If I'm lucky it will be the last decision. Since the melanoma on my arm was staged as 1B, I am going to have the surgical oncologist remove the larger area around the melanoma and also the sentinel lymph node(s). Surgery is scheduled for April 8. I will go early in the morning for the radiation study that will find the right lymph nodes, then surgery will be early in the afternoon and I will be home by supper time. I'm blessed with insurance with an out-of-pocket limit that I will quickly exceed, so I don't have to worry about the cost of chosing the more significant surgery, just the recovery time.
Two reasons to decide to go ahead with the lymph node biopsy even though one surgeon said I didn't need it. First is that removing sentinel nodes really is the current recommended approach for melanomas with depth greater than .75 mm and a second risk factor (mine was .83 and had a miotic rate of 1 /sq mm). The second reason is a principle for making sense of low probabilities that I learned when I had CVS genetic testing with my first pregnancy: only do the test if the incidence of the problem you are testing for is greater than the incidence of complications from the test. In the case of sentinel node removal, the chance of finding something is 2-8% and the chance of complications is 1-2% (both according to my doctor). I am tempted to say that the chance of a benefit to me from this surgery alone is about 4% (calculated on the basis that I have a 5% chance of a positive node and an 85% chance that will be the only positive node). The risk of significant harm is very low--most of the possible complications are short term.
I realized also why I am so resistant to going with the standard treatment. When I was diagnosed with diabetes, I quickly found what would work for me. At the time, the standard for well-controlled diabetes was an A1c between 7 and 8 and a low fat diet--I decided to join the community of tight control diabetics and keep mine below 6 by eating low carb. It has worked wonderfully for me. I think the standard of care has since changed to A1c between 6 and 7, so the medical community has realized at least some of what a few mavericks and a community of patients reading the research literature understood 10 years ago.
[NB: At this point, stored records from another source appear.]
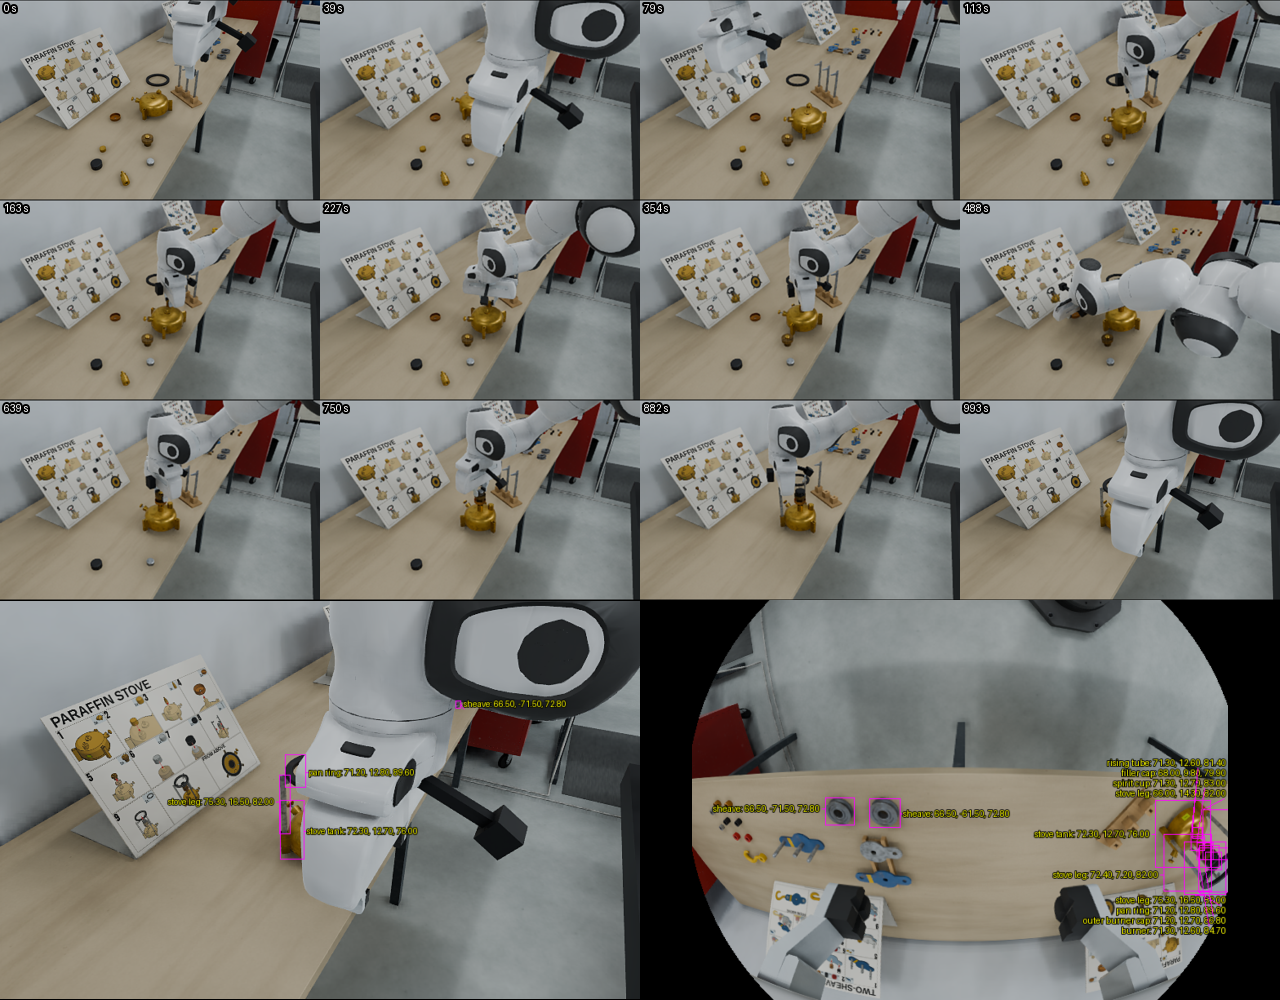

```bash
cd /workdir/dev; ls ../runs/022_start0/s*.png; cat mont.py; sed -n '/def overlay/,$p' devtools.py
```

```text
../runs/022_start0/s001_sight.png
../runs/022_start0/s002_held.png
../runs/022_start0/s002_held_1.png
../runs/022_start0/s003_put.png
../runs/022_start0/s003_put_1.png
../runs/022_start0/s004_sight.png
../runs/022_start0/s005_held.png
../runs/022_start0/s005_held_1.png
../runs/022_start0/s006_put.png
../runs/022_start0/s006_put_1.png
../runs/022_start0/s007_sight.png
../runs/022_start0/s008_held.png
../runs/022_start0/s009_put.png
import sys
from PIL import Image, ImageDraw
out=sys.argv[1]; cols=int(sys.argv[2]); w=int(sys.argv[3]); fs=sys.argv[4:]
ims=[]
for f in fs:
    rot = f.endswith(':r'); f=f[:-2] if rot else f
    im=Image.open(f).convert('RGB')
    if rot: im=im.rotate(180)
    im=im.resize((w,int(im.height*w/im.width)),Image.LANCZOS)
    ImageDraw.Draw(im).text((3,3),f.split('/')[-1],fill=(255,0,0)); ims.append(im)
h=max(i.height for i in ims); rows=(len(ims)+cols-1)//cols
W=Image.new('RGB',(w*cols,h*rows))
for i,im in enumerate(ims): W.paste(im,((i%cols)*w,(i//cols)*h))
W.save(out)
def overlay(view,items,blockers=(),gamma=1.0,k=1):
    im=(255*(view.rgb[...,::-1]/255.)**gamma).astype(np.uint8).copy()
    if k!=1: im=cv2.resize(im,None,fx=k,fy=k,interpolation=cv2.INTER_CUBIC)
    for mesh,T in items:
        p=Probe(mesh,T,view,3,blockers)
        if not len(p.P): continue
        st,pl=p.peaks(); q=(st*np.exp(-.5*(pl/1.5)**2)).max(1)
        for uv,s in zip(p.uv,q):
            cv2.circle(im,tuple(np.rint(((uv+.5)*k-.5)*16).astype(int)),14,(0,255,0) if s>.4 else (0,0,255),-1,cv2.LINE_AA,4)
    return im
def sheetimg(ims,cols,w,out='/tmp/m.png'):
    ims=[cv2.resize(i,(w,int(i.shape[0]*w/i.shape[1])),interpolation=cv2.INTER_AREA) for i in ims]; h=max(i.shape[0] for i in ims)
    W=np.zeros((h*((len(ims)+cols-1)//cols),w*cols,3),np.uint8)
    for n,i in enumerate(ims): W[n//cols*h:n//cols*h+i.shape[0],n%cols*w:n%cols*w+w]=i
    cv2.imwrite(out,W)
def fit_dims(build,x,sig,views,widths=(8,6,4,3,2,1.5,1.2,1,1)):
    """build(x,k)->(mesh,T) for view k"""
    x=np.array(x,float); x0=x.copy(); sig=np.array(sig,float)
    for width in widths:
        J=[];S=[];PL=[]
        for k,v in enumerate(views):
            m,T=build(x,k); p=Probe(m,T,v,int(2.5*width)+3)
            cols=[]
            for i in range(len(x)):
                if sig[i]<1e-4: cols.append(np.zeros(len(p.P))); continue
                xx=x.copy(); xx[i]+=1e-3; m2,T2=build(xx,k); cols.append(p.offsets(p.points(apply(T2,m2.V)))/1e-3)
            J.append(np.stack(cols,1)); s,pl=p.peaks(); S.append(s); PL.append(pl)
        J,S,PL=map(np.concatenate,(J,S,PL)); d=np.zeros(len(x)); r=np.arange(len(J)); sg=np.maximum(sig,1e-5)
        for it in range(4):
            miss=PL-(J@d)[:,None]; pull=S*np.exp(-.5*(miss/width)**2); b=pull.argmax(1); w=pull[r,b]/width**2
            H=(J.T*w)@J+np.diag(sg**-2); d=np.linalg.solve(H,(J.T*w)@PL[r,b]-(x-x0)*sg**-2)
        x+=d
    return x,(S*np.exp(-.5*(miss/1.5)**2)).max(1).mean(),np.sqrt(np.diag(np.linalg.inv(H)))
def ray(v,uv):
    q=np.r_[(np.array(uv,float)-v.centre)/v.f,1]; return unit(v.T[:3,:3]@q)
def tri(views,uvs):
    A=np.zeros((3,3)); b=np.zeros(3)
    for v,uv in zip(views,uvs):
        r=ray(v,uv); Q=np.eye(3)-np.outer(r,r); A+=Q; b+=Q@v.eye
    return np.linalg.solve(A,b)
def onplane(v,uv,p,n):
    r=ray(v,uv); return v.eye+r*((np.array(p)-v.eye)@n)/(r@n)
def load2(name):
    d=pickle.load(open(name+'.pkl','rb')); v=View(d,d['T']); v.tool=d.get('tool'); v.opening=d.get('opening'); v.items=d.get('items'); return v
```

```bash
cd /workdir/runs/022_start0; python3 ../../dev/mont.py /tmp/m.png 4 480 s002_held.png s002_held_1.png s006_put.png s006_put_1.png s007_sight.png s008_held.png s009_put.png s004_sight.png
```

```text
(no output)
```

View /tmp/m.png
When I started to research the melanoma decision I quickly learned that there is no good treatment for melanoma that has spread and the standard of care does not have much to offer. Neither of those hit me as a big surprise. My husband's illness (Multiple System Atrophy, a form of Atypical Parkinson's) has no treatments that actually slow down the disease, they only relieve symptoms. And my own experience with diabetes was with realizing that the standard of care was lousy. So I jumped right to looking for an alternative to the standard of care, but it is harder to take those kinds of approaches with cancer because the risks are so much higher. Thankfully, there is a good chance that after this surgery I will have done all that I need to do.